Eventually, I began to feel like I was becoming dependant on my medication to feel level and that was something I really didn't want. Work was getting worse and worse by the day, and my Mum started to notice changes in my mood and behaviour when I had forgotten to take my medication. Both of us were really concerned by this and I realised I had hit rock bottom and something had to change.
I was recommended Marlene by a friend of my Mum's and I have to admit I was initially sceptical. I like things that make sense, my brain loves an explanation and I assumed that energy healing would be rooted in the mystical, but I was willing to give it a go. I was willing to give ANYTHING a go! I was also really nervous because previous counselling experiences were actually quite harrowing and often left me feeling worse. However, the minute I met Marlene I immediately felt calm and knew I was in the right place. We had an instant connection and she seemed to know exactly how to communicate with me to make me feel comfortable and make sense of my noisy brain.
In traditional counselling I've always found that you spew your feelings out and go home, whereas Marlene listened to me and helped me to understand WHY I was feeling the way I felt. As I suspected, the majority of my issues were rooted in my self esteem and self worth.
After two sessions I had the clarity and the confidence to look at my life and see what had to change.
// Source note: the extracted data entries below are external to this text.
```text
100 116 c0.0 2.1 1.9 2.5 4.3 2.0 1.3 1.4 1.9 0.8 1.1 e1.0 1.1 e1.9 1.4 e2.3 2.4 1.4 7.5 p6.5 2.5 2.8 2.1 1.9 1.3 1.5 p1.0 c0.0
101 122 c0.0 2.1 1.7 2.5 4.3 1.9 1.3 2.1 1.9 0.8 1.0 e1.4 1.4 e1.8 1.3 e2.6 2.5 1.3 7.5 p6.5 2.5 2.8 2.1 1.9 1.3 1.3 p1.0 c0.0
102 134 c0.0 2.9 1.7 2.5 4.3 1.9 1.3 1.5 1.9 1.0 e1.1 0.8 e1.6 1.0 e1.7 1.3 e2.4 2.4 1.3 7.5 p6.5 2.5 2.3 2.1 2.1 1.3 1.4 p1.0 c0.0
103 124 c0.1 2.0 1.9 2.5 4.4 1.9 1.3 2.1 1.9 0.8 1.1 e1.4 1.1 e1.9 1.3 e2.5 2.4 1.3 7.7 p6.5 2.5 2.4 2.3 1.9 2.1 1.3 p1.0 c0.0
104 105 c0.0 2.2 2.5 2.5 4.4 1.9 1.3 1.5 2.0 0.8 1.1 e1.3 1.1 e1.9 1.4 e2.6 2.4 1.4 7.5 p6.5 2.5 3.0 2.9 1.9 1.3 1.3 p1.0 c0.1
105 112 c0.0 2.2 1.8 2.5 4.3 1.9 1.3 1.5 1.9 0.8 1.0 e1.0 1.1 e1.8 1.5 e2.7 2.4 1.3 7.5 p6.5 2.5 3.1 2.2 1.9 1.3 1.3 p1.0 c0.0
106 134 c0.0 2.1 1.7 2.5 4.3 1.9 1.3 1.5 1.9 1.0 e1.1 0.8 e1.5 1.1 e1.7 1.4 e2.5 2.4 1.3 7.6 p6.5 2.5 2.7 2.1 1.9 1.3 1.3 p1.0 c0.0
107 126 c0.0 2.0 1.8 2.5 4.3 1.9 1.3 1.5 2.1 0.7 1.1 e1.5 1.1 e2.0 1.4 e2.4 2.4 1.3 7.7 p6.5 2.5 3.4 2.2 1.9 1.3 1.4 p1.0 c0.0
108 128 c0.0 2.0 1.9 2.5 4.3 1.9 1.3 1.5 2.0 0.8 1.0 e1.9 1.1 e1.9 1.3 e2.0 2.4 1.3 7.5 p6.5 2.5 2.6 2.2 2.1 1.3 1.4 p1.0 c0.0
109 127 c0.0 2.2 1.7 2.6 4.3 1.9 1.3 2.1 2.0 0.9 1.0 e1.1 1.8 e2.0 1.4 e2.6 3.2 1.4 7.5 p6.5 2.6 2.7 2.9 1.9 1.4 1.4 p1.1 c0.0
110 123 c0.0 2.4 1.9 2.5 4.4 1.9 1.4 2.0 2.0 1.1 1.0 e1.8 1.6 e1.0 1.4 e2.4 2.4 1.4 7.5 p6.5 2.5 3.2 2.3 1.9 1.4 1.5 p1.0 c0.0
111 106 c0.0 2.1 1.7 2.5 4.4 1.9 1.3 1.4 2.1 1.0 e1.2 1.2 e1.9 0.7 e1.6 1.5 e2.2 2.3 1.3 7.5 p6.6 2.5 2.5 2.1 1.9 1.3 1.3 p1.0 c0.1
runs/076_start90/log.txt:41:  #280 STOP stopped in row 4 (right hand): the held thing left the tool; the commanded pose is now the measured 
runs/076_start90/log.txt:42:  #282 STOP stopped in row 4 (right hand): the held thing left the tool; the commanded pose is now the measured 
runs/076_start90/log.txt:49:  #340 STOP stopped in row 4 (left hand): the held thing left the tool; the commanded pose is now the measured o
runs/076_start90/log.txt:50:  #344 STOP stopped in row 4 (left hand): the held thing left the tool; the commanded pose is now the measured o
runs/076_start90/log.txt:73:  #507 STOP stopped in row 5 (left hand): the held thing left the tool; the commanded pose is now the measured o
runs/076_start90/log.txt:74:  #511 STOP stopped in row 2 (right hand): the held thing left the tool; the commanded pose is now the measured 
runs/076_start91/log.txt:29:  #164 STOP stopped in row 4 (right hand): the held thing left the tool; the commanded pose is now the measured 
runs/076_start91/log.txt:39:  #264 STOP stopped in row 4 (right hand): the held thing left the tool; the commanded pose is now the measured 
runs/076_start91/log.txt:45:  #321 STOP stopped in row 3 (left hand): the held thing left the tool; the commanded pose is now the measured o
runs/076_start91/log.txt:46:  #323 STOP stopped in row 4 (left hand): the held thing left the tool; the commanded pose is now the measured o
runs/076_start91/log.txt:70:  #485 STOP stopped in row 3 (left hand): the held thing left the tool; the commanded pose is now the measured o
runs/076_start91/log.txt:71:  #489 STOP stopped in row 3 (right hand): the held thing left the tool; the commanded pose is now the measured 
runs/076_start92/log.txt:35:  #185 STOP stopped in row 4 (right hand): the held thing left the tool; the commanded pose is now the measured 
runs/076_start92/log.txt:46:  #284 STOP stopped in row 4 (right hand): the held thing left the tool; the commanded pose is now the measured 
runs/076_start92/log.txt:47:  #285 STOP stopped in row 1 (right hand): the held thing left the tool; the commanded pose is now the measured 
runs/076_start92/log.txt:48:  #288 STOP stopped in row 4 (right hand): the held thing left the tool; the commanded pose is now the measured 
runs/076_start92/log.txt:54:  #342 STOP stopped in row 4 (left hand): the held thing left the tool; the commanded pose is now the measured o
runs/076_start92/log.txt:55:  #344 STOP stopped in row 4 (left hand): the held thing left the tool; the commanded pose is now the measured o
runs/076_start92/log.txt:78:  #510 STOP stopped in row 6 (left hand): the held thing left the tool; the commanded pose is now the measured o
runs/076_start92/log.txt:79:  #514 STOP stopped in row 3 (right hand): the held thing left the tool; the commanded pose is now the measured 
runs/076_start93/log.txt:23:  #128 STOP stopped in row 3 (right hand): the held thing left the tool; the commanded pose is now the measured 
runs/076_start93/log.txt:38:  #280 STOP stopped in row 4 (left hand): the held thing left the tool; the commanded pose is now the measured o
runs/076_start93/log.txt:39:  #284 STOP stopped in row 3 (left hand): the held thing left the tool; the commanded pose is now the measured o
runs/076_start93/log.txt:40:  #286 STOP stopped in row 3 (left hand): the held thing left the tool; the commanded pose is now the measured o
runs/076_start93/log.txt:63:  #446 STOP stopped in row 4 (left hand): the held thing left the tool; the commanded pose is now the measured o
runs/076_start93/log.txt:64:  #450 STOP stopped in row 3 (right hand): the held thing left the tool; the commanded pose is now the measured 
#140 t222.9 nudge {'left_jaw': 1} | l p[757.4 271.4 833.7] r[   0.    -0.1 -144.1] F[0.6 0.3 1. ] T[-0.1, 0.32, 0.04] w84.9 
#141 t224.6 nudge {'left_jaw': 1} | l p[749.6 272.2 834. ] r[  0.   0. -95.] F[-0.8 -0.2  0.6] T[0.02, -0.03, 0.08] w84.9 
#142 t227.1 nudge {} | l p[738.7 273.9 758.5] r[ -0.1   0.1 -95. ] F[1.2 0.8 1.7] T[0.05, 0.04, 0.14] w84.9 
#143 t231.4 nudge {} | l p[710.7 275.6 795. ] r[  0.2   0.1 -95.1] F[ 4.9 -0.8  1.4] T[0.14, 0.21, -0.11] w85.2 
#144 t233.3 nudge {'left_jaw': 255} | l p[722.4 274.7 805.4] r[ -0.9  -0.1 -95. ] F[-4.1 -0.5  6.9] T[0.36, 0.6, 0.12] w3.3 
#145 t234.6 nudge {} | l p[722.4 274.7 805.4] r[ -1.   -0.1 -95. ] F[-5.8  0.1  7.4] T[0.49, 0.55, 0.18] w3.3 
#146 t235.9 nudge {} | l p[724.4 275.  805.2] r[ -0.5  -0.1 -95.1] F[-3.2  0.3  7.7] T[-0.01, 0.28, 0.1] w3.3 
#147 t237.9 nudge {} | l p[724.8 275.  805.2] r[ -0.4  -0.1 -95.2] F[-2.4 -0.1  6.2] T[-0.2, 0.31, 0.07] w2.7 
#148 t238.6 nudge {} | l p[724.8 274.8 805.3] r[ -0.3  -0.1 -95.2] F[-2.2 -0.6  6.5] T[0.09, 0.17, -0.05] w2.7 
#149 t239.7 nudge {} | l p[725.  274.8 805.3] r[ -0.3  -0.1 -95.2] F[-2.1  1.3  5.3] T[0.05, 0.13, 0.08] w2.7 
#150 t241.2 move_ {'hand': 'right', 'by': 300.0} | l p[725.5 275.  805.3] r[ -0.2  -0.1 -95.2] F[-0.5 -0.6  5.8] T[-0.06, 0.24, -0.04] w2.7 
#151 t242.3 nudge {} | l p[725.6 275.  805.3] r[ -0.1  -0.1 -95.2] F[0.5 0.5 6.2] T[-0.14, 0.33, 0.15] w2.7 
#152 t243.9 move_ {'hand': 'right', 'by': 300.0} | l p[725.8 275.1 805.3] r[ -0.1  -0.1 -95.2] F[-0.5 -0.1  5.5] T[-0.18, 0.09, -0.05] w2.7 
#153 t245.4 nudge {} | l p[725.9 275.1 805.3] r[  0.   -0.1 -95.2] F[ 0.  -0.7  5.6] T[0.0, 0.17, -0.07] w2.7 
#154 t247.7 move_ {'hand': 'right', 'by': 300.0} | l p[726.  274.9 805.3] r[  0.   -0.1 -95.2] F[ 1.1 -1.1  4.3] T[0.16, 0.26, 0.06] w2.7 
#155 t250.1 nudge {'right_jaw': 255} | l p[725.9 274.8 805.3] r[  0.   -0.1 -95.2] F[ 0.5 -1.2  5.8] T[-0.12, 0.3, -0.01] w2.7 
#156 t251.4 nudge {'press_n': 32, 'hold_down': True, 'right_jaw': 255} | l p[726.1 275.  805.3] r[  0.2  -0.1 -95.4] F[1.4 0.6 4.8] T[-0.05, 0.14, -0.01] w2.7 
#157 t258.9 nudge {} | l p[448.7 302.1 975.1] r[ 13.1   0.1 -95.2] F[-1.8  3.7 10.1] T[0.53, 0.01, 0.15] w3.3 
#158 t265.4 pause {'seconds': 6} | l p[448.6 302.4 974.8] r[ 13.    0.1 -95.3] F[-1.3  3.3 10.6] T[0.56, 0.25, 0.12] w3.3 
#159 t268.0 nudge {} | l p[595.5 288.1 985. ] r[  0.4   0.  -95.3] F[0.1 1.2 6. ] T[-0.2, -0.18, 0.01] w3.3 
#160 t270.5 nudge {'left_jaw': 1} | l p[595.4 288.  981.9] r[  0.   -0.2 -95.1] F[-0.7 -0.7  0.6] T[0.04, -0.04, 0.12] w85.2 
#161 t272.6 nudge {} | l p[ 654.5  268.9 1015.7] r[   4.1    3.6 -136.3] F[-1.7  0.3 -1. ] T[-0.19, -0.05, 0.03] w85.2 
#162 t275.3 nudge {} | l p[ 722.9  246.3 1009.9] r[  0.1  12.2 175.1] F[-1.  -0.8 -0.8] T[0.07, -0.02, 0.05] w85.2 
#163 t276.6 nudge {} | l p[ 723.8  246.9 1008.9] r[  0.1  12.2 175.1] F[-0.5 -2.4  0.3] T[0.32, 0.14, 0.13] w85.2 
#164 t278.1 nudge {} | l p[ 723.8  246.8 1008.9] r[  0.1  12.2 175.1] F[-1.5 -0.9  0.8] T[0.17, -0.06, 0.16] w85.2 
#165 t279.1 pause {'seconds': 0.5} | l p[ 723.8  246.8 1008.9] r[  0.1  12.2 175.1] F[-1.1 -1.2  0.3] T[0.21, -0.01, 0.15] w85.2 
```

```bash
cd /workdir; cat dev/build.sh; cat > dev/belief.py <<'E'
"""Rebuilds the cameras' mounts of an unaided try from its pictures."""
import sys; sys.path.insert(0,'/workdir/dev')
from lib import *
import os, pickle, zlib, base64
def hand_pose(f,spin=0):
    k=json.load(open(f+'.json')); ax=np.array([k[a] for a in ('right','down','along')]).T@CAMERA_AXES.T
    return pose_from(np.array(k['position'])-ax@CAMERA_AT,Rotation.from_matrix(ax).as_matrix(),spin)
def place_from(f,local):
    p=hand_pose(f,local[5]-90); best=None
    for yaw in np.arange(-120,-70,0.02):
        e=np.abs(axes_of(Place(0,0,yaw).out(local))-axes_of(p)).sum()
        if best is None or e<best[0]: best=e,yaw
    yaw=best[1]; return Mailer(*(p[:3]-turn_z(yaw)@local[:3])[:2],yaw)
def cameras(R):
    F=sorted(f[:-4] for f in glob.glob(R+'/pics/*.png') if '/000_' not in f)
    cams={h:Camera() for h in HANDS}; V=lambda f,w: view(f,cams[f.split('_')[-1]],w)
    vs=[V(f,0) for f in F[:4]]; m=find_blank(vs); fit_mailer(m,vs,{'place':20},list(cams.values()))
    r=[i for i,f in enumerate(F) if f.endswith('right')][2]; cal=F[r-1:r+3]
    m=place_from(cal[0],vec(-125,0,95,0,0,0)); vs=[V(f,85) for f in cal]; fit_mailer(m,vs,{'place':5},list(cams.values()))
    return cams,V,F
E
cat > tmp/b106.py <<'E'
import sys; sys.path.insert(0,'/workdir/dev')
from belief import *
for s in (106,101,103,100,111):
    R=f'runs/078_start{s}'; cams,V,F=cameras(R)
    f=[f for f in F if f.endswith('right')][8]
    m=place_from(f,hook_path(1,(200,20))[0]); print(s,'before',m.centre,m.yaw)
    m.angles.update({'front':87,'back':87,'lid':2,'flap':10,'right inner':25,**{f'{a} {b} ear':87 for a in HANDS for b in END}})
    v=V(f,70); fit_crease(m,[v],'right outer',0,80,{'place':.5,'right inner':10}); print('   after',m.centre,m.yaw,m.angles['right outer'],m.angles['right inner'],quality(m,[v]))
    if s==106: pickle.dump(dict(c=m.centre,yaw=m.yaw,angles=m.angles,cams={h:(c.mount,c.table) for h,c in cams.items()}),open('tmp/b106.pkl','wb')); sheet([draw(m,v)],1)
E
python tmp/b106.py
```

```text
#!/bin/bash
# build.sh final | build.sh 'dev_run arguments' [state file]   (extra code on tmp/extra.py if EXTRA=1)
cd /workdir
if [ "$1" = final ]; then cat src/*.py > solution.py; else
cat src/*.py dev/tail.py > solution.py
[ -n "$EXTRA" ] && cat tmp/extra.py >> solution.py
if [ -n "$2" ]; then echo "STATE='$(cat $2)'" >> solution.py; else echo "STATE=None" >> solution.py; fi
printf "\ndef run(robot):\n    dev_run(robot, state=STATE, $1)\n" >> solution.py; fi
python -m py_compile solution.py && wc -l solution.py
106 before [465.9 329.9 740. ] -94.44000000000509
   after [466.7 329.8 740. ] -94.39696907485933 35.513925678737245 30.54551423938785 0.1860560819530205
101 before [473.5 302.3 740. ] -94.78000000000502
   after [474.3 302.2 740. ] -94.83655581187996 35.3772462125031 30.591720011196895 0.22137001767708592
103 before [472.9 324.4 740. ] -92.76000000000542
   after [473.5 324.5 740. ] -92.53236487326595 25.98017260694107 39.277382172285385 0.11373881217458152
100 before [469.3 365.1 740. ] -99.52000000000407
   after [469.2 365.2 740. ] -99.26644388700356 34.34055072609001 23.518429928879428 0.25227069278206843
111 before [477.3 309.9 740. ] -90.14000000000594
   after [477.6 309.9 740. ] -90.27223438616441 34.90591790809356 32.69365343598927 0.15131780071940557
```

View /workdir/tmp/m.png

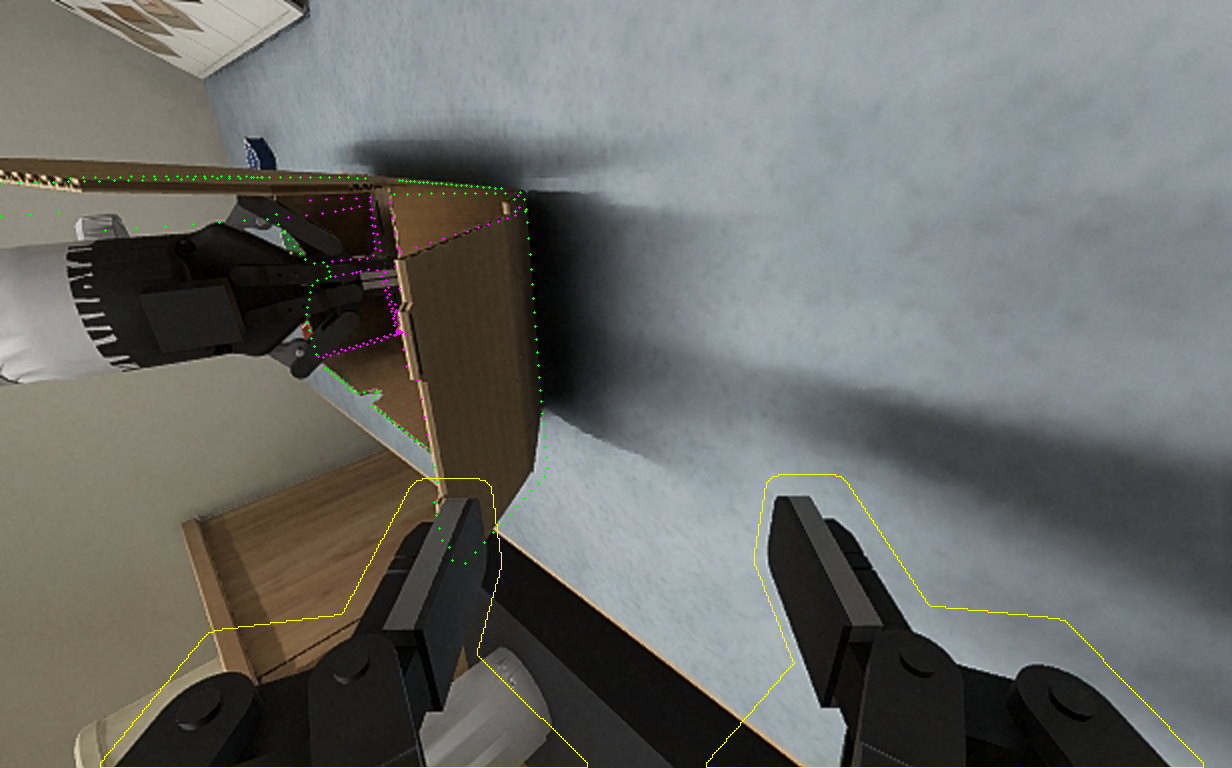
I plucked up the courage to quit my toxic job with no further employment to go to and I had an instant sense of calm.
Without that weight of negativity blocking me, Marlene and I were able to work on some of my other issues, things that have always been a problem for me, and she helped me to make sense of why I was feeling the way I did about certain things. She gave me the tools to continue working on these issues myself as they are now no longer a problem day-to-day. Things that I had found challenging before, like family events, overthinking non-issues, and feeling inadequate were suddenly easy to navigate.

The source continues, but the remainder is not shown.